22 Apr
22Apr

A substantial number of Solana (SOL) tokens will be put up for auction by FTX's bankruptcy estate in anticipation of a crucial move. This tactic is a component of the liquidation plan that FTX started after it collapsed in November 2022.

The impending auction is a deliberate move that signals possible changes in market dynamics, as it differs from prior fixed-price sales.

Will the Solana Auction Involve the Crypto Community?

In the past, 25–30 million SOL tokens were sold, bringing in close to $1.9 billion. At $64 apiece, this represented a steep 60% savings over the going rate at the time. But, there was a catch to the discount: the purchasers had to lock in their SOL for four years.

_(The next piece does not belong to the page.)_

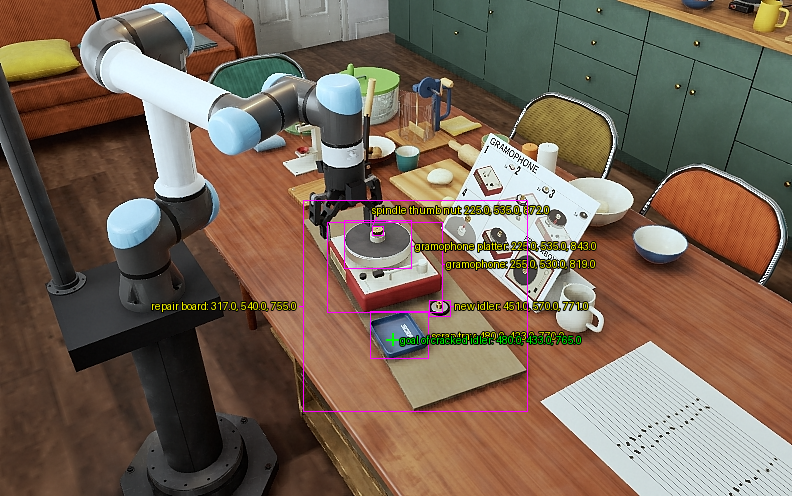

Eva Weng from Caladan explained, "basically you're exchanging time for a discount — you have to lock up your capital for four years, but you get to pay much less for the tokens."

This time, choosing to hold an auction could encourage aggressive bidding and ultimately affect Solana's market price. Figure Markets CEO Mike Cagney acknowledged the auction, but the specifics are still being kept secret.

In order to make it easier for the cryptocurrency community to participate in the auction, Cagney's Figure Markets is creating a Special Purpose Vehicle (SPV). The goal of this method is to draw in certified US investors as well as foreign investors. It enables people to manage ensuing investments and reach a consensus as a community about bid prices.

The auction method may intensify bidding, which could have an impact on Solana's price patterns.

Solana's price trend is currently potentially rising. The price of Solana fell sharply by more than 44% from a peak of $210 on March 18 to a low of about $116 on April 13. Still, it has recovered, now trading about 30% higher than it was at the trough.